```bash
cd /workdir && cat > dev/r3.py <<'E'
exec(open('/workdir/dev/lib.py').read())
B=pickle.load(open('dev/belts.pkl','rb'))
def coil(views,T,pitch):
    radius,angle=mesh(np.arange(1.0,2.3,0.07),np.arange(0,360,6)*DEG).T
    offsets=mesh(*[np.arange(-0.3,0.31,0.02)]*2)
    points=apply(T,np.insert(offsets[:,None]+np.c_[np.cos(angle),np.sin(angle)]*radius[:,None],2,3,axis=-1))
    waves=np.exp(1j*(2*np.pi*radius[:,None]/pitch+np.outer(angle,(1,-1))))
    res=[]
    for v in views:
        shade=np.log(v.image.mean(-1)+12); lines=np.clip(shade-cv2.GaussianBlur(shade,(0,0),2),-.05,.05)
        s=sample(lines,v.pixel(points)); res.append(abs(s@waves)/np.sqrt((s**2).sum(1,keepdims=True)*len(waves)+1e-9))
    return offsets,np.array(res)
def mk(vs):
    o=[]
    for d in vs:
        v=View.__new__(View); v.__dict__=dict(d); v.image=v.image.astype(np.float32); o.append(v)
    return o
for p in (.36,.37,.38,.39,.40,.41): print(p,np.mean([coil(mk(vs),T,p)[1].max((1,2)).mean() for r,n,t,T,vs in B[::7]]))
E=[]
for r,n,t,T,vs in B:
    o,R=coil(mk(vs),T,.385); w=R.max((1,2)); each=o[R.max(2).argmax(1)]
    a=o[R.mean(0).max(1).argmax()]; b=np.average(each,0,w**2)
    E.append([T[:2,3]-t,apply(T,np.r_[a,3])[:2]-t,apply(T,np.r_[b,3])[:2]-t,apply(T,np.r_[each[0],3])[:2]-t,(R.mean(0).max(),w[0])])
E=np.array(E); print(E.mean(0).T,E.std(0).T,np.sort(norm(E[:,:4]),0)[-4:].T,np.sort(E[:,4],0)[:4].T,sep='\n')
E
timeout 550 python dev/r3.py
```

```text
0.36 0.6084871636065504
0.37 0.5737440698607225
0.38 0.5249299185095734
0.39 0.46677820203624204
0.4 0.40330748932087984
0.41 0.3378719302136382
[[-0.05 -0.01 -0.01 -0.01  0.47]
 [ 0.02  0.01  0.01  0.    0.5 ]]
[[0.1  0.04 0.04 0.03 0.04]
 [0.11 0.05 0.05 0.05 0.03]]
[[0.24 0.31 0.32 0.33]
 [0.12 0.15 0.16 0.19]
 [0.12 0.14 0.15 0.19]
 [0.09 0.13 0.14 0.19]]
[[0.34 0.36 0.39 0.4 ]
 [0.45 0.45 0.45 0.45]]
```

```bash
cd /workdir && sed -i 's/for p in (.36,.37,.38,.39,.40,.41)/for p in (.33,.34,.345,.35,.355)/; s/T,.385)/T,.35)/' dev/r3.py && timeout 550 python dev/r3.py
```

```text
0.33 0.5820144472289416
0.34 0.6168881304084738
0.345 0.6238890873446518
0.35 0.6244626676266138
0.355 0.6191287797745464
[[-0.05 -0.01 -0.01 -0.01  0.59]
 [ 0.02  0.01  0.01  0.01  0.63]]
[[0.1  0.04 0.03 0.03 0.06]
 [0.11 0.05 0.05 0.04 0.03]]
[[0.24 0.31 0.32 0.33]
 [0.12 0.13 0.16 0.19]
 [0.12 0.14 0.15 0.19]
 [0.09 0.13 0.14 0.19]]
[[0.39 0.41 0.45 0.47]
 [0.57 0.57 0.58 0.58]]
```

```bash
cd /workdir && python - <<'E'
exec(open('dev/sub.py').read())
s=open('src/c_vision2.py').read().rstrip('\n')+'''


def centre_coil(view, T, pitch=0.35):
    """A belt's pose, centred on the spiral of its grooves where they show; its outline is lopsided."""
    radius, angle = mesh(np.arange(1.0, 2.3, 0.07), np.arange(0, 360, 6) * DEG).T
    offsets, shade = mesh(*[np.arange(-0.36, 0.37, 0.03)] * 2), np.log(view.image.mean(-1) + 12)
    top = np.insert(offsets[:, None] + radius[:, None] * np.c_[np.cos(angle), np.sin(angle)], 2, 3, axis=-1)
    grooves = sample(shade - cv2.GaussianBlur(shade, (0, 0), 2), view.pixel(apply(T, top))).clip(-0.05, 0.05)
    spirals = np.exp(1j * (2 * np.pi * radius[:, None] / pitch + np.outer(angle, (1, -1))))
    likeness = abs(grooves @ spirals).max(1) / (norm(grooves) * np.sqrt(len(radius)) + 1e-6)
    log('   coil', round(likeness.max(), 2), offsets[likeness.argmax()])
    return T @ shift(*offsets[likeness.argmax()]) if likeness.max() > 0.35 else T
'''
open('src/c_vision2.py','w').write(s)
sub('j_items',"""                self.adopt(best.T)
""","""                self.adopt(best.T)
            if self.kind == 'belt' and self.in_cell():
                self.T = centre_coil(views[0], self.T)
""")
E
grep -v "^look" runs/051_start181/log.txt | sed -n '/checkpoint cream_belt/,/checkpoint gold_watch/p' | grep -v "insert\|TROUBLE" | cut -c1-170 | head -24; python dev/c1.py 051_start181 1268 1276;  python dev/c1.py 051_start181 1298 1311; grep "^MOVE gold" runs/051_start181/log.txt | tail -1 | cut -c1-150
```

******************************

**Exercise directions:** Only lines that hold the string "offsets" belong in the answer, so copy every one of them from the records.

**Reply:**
    offsets=mesh(*[np.arange(-0.3,0.31,0.02)]*2)
    points=apply(T,np.insert(offsets[:,None]+np.c_[np.cos(angle),np.sin(angle)]*radius[:,None],2,3,axis=-1))
    return offsets,np.array(res)
    offsets, shade = mesh(*[np.arange(-0.36, 0.37, 0.03)] * 2), np.log(view.image.mean(-1) + 12)
    top = np.insert(offsets[:, None] + radius[:, None] * np.c_[np.cos(angle), np.sin(angle)], 2, 3, axis=-1)
    log('   coil', round(likeness.max(), 2), offsets[likeness.argmax()])
    return T @ shift(*offsets[likeness.argmax()]) if likeness.max() > 0.35 else T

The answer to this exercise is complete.